Classification Metrics
Classification is about predicting class labels given input data. Take binary classification for example, there’re 2 possible classes, usually positive and negative, so we can naively use accuracy to measure the performance. $$Accuracy = {n\_correct \over n\_total}$$
In this competition, you’ll distinguish dogs from cats
However, in reality, the classes are not always equal. The quantities of classes may be biased, and the cost of making wrong prediction may be different (e.g. in medical diagnosis),we need more terminology to evaluate the performance.
Confusion Matrix
| Predicted as Positive | Predicted as Negative | |
|---|---|---|
| Labeled as Positive | True Positive (TP) | False Negative (FN) |
| Labeled as Negative | False Positive (FP) | True Negative (TN) |
Then the overall accuracy could be defined as $$Accuracy = {TP + TN \over TP + FN + FP + TN}$$ And as we got the confusion matrix, we can introduce more specifications $$TPR = {TP \over TP + FN}$$ $$FPR = {FP \over FP + TN}$$ $$TNR = {TN \over FP + TN}$$ TPR: True Positive Rate FPR: False Positive Rate TNR: True Negative Rate
Log_Loss
Log-loss, or logarithmic loss, gets into the finer details of a classifier. If the raw output of the classifier is a numeric probability instead of a class label of 0 or 1, then log-loss can be used. $$log\_ loss = -{1 \over N} {\sum_{i=1}^N y_i \log p_i + (1 - y_i) \log (1 - p_i)}$$ \(p_i\) is the probability that the ith data point belongs to class 1 , \(y_i\) is the true label and is either 0 or 1 It’s also called cross entropy loss
AUC
Area under the Curve(Receiver Operating Characteristic, ROC)

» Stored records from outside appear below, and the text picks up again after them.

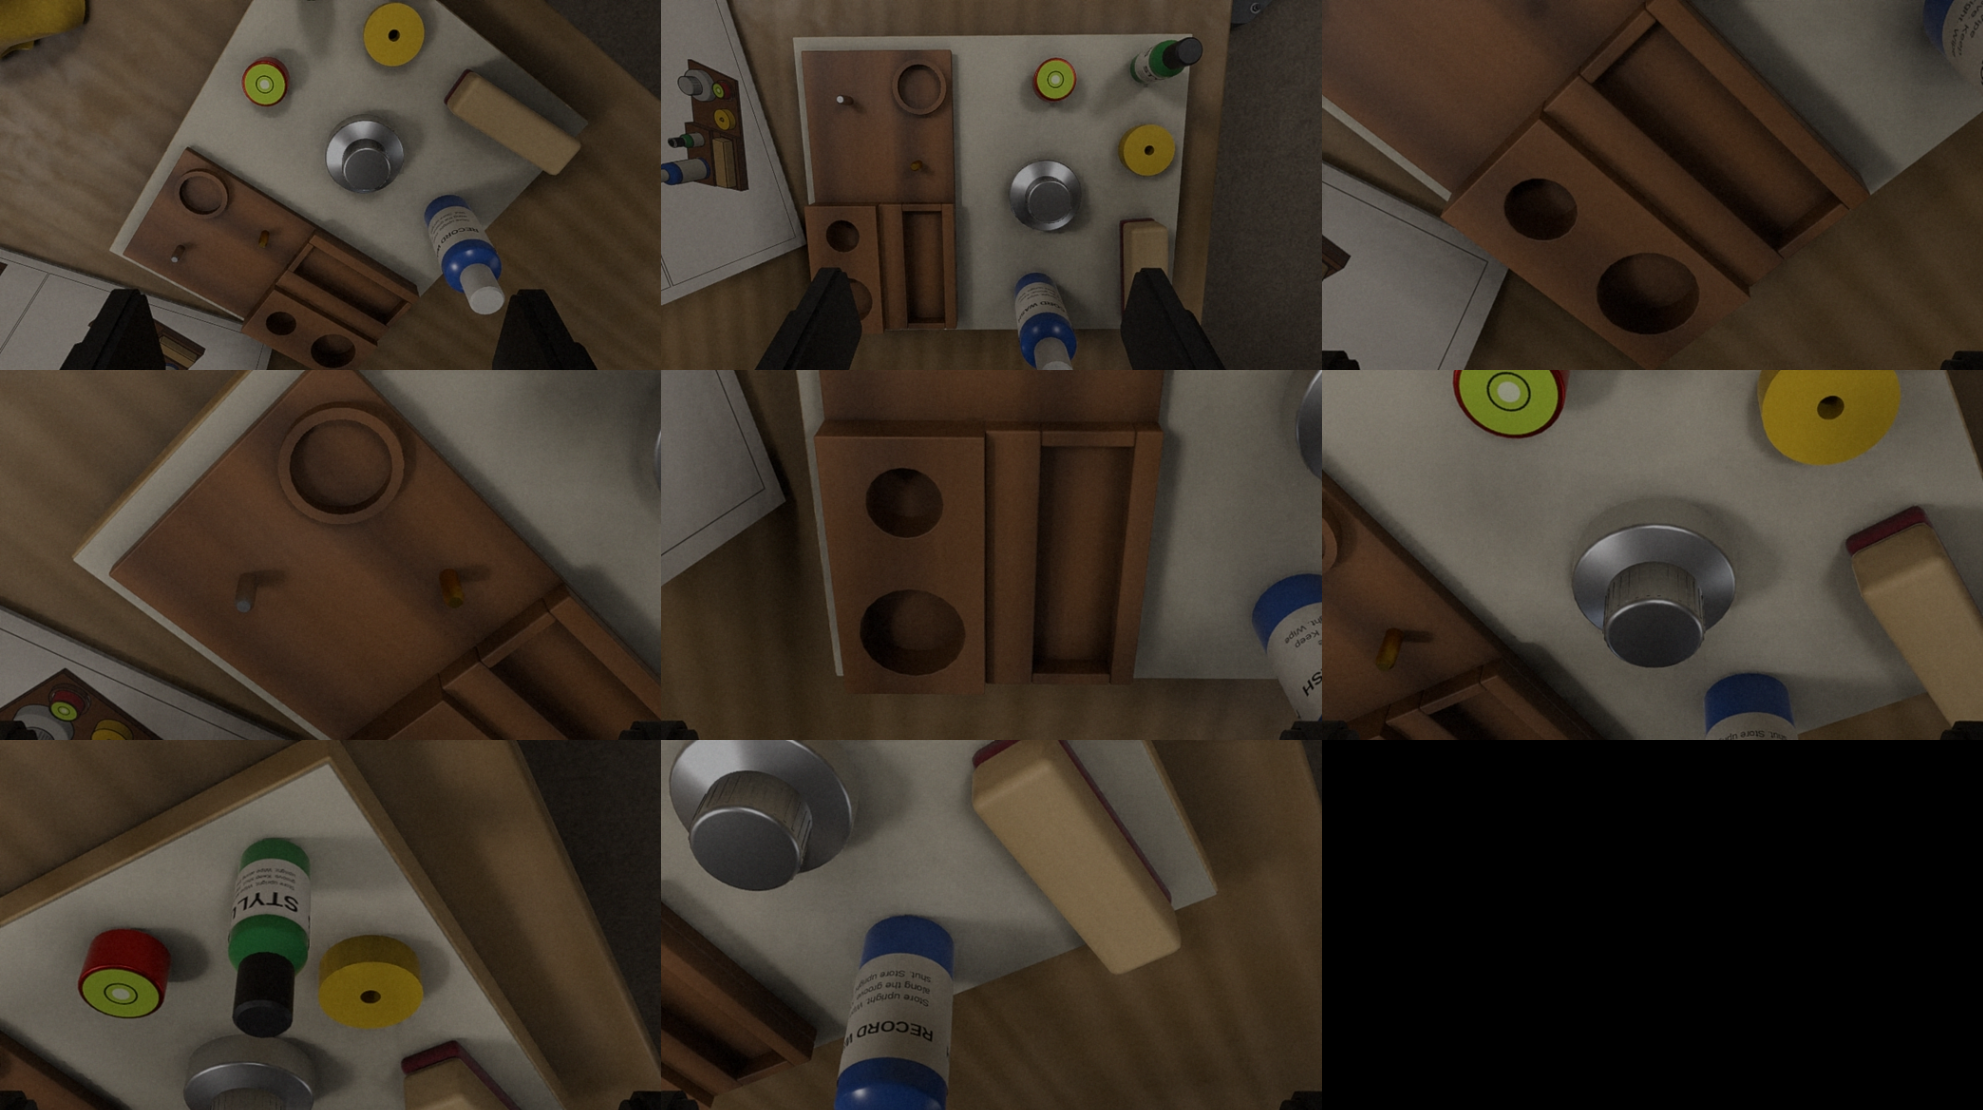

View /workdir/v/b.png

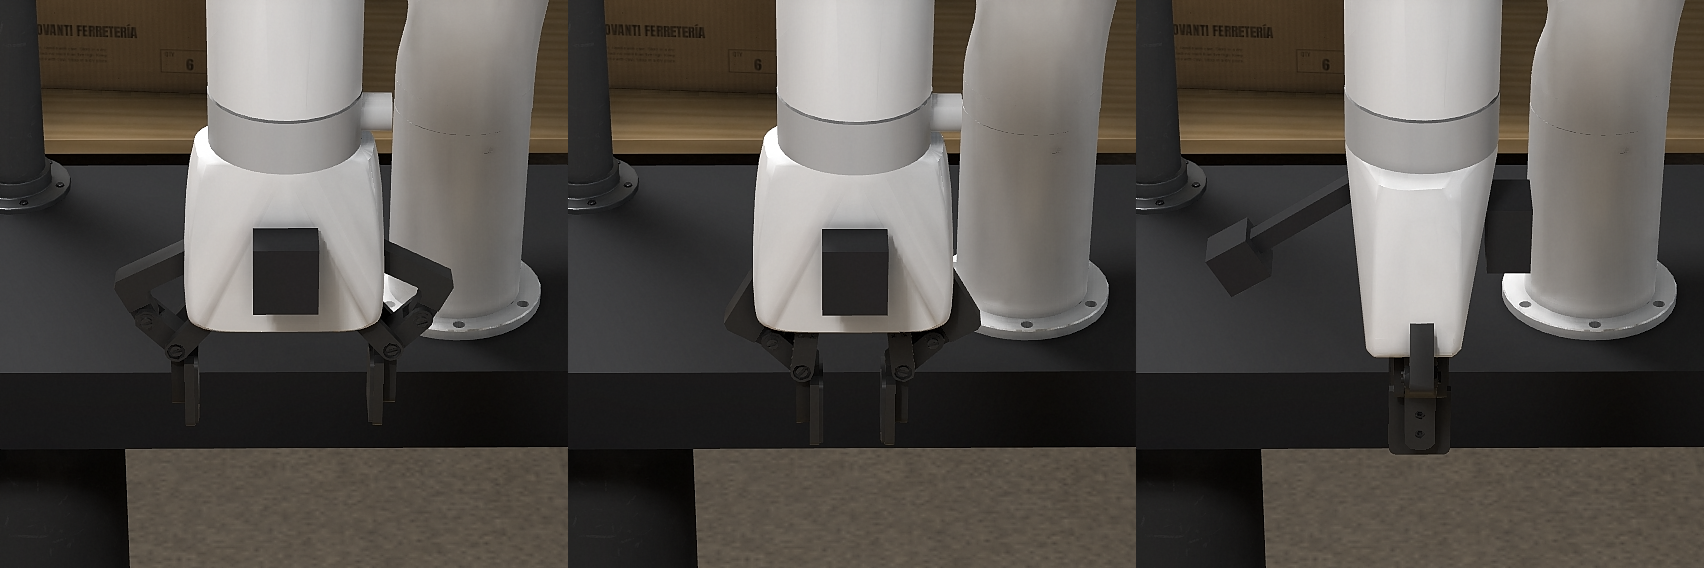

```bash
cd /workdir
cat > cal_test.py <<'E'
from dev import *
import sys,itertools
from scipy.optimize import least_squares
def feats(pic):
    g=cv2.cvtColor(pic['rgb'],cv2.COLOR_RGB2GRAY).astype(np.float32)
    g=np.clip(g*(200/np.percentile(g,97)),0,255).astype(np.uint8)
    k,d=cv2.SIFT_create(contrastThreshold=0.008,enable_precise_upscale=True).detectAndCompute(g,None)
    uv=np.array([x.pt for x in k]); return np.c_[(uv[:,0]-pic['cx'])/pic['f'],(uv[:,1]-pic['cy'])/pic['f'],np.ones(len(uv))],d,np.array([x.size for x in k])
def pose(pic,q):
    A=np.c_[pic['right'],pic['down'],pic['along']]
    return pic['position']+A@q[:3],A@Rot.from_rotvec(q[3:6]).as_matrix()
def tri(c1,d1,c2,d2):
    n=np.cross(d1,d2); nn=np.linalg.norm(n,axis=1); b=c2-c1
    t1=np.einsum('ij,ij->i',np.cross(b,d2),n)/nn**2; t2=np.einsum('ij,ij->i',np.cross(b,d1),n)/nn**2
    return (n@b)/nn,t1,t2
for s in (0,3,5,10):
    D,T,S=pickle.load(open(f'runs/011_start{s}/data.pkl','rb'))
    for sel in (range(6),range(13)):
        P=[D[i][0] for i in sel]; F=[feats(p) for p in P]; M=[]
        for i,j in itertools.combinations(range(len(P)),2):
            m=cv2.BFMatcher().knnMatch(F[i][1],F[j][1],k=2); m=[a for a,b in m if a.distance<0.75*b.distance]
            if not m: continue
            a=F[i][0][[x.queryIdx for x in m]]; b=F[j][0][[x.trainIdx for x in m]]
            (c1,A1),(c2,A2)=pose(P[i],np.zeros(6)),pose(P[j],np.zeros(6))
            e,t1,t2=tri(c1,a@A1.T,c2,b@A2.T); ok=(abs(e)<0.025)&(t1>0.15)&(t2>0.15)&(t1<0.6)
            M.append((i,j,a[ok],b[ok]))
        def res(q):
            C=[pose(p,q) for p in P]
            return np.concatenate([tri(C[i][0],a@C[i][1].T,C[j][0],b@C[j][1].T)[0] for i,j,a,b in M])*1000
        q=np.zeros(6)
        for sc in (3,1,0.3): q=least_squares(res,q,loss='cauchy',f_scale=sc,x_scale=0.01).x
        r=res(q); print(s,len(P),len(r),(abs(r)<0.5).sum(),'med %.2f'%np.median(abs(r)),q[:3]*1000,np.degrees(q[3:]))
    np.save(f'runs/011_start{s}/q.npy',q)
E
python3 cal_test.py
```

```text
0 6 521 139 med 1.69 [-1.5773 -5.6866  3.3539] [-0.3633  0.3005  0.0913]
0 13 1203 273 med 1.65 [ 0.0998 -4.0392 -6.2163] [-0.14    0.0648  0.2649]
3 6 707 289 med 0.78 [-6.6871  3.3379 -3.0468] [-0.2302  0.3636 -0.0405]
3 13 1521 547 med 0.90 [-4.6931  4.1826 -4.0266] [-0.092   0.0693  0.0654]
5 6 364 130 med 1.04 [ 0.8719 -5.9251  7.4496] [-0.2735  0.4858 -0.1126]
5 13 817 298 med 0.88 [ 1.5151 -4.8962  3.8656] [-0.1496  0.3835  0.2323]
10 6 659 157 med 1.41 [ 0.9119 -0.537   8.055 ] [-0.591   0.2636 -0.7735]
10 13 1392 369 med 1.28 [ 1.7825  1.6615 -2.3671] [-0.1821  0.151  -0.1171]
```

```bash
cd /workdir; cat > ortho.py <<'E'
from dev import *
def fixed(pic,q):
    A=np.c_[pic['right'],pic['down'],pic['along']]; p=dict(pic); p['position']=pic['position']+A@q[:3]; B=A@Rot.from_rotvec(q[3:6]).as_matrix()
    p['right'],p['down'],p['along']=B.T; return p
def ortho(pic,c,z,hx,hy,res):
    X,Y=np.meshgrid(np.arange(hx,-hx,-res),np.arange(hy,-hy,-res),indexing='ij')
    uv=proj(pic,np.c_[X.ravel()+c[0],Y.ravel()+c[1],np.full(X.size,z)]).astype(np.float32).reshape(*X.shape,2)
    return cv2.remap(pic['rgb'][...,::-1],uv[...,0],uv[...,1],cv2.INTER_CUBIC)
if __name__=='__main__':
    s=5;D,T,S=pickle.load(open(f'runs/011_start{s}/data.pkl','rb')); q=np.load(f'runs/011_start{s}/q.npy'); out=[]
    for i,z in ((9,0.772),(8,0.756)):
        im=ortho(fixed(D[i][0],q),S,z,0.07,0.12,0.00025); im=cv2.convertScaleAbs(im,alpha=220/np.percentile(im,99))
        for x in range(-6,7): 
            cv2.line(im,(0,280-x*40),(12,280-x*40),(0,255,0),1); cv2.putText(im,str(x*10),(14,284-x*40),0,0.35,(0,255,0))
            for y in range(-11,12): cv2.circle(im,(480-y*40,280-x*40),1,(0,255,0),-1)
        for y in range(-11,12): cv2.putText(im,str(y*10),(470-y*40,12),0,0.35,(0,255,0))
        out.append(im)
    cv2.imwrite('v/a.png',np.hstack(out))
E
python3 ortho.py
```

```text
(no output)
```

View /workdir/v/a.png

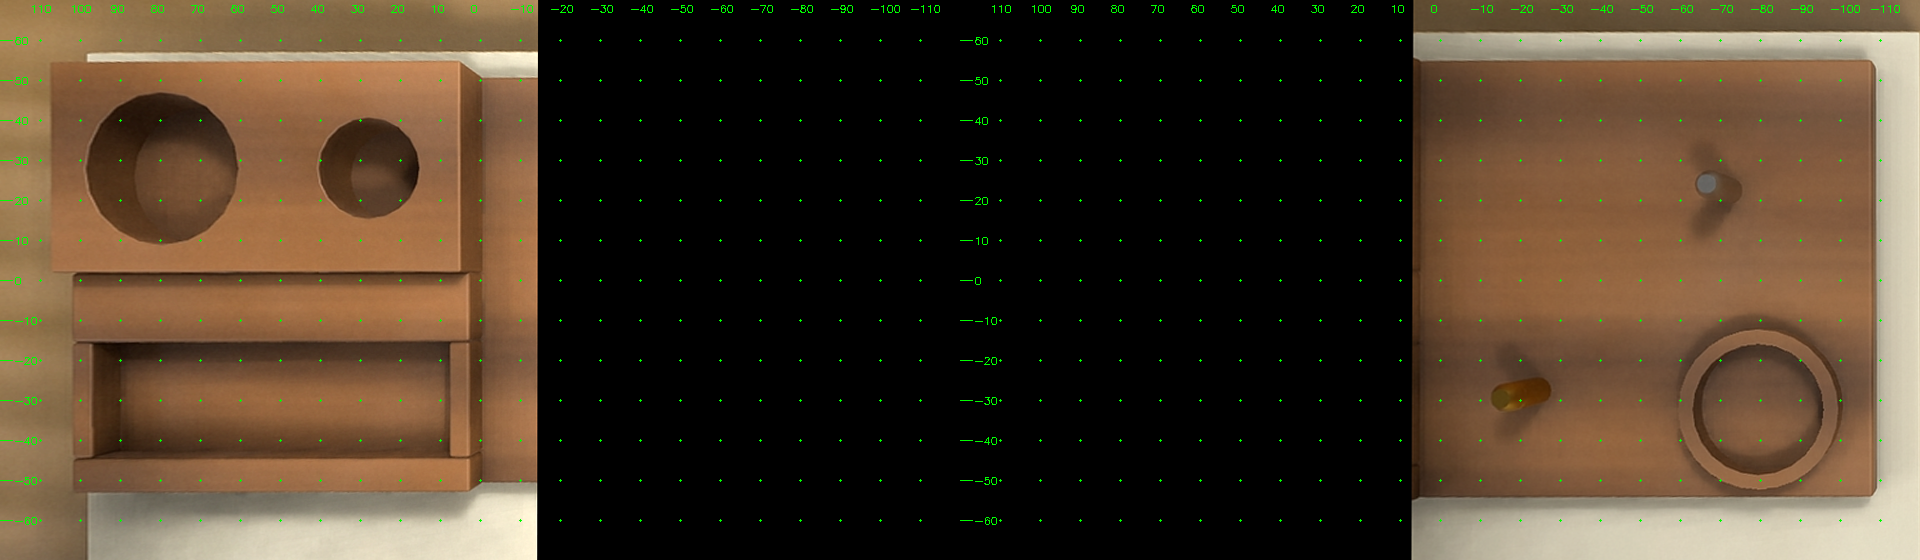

The ROC curve shows the sensitivity of the classifier by plotting the rate of true positives to the rate of false positives
The AUC summarize the ROC curve, so that it can be compared easily.
Ranking Metrics
Ranking is actually related to binary classification. The ranker predicts the relevance of the disired information and the required one.
The search engine acts as a ranker. When the user types in a query, the search engine returns a ranked list of web pages that it considers to be relevant to the query. Conceptually, one can think of the task of ranking as first a binary classification of “rel‐ evant to the query” versus “irrelevant to the query,” followed by ordering the results so that the most relevant items appear at the top of the list.
Precision and recall are actually two metrics. But they are often used together.
$$Precision = {TP \over TP + FP}$$ $$Recall = {TP \over TP + FN}$$ $$F1 = {2 * precision * recall \over precision + recall}$$ However, in this case, precision and recall treat all retrieved items equally.
So to measure effectiveness of web search engine algorithms or related applications, we often use DCG, and DCG originates from an earlier, more primitive, measure called Cumulative Gain.
CG cumulative gain
It is the sum of the graded relevance values of all results in a search result list. $$CG_p = {\sum_{i=1}^p rel_i}$$ where \(rel_i\) is the graded relevance of the result at position \(i\)
DCG discounted cumulative gain
The premise of DCG is that highly relevant documents appearing lower in a search result list should be penalized as the graded relevance value is reduced logarithmically proportional to the position of the result $$DCG_p = {\sum_{i=1}^p {2^{rel_i} - 1 \over \log_2 (i + 1) }}$$
NDCG normalized discounted cumulative gain
This is done by sorting all relevant documents in the corpus by their relative relevance, producing the maximum possible DCG through position ,also called Ideal DCG (IDCG) through that position. $$nDCG_p = {DCG_p \over IDCG_p}$$ where: $$IDCG_p = {\sum_{i=1}^{|REL|} {2^{rel_i} - 1 \over \log_2 (i + 1) }}$$ and |REL| represents the list of relevant documents (ordered by their relevance) in the corpus up to position p
Regression Metrics
A great example is stock prediction where we try to predict the price of a stock on future days given past price history and other information about the company and the market, and we can treat it as a regression task.
RMSE root mean square deviation
$$RMSE = {\sqrt{\sum_i (y_i - \hat y_i)^2 \over n}}$$ \(y_i\) denotes the true score for the \(i\)th data point,and \(\hat y_i\) denotes the predicted value. \(n\) is the number of data points
MAPE mean absolute percentage error
deals with large outliers robustly for it look at the median absolute percentage $$MAPE = {median{(|(y_i - \hat y_i) / y_i|)}}$$ Inspired by this measurement, we can easily define how correctness we want our model to perform to change the absolute persentage.